To be honest, I don't get the proof in Folland, "Real Analysis", p.74.
Let $\|\cdot\|$ be the max norm on $\mathbb{R}^n$.
Let $\Omega$ be open in $\mathbb{R}^n$.
Let $G:\Omega \rightarrow \mathbb{R}^n$ be a $C^1$ diffeomorphism.
Define $Q(a,\delta)=\{x\in\mathbb{R}^n : \|x-a|\|\leq \delta\}$ such that $Q(a,\delta)\subset \Omega$.
Then $\|G(x)-G(a)\|\leq \delta \sup_{y\in Q(a,\delta)} \max_{1\leq i \leq n} \sum_{j=1}^n |D_j G_i(y)|$ for all $x\in Q(a,\delta)$
I'm not sure why $\sup_{y\in Q(a,\delta)} \max_{1\leq i \leq n} \sum_{j=1}^n |D_j G_i(y)| < \infty$.
Is there any webpage or text proving this theorem precisely?
If $G$ is $C^1$, and $[x,y] \subset \Omega$, we have $G(x) -G(y) = \left( \int_0^1 DG(y+t(x-y)) dt \right) (x-y)$.
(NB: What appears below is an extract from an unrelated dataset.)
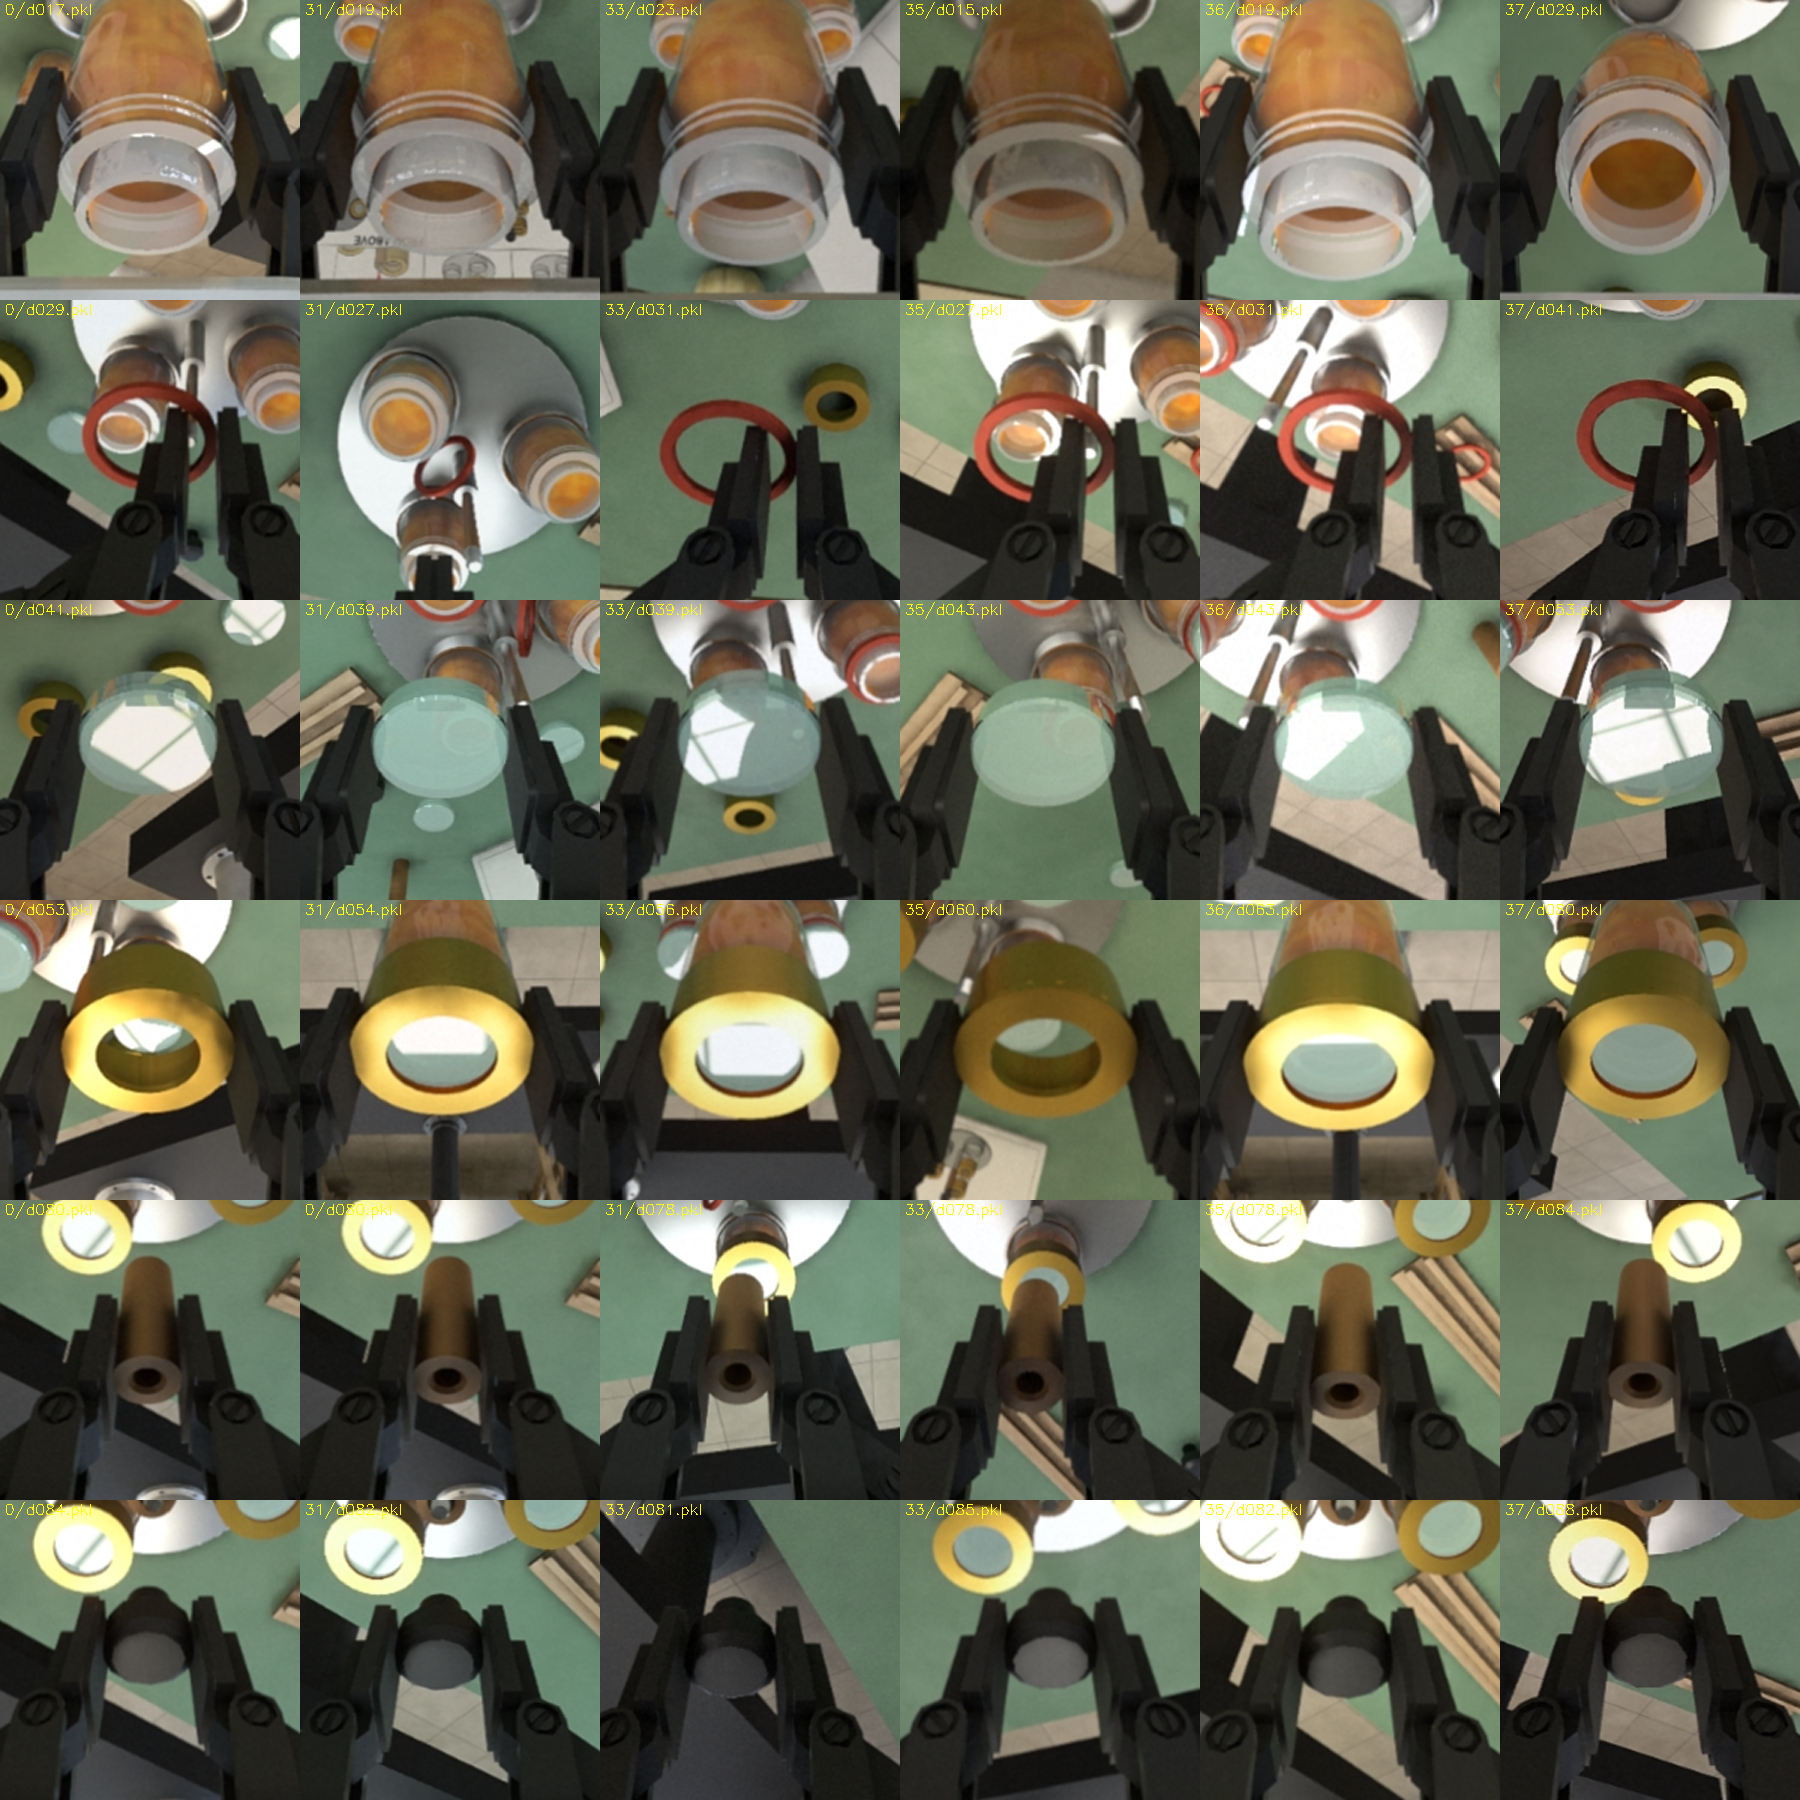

Then $\|G(x)-G(y)\| \le \| \int_0^1 DG(y+t(x-y)) dt \| \|x-y\|$, where the norm on the integral is the induced norm.
If $L = \sup_{x \in Q(a,\delta)} \| DG(x) \|$, then we have $\|G(x)-G(y)\| \le L \delta$.
To see why $L < \infty$, note that $x \mapsto \|DG(x)\|$ is continuous and $Q(a,\delta)$ is compact.
Finally, note that the induced norm is given by $\|M\|_{i,\infty} = \max_{i \in \{1,...,n\}} \sum_{j \in \{1,...,n\}} [M]_{ij}$.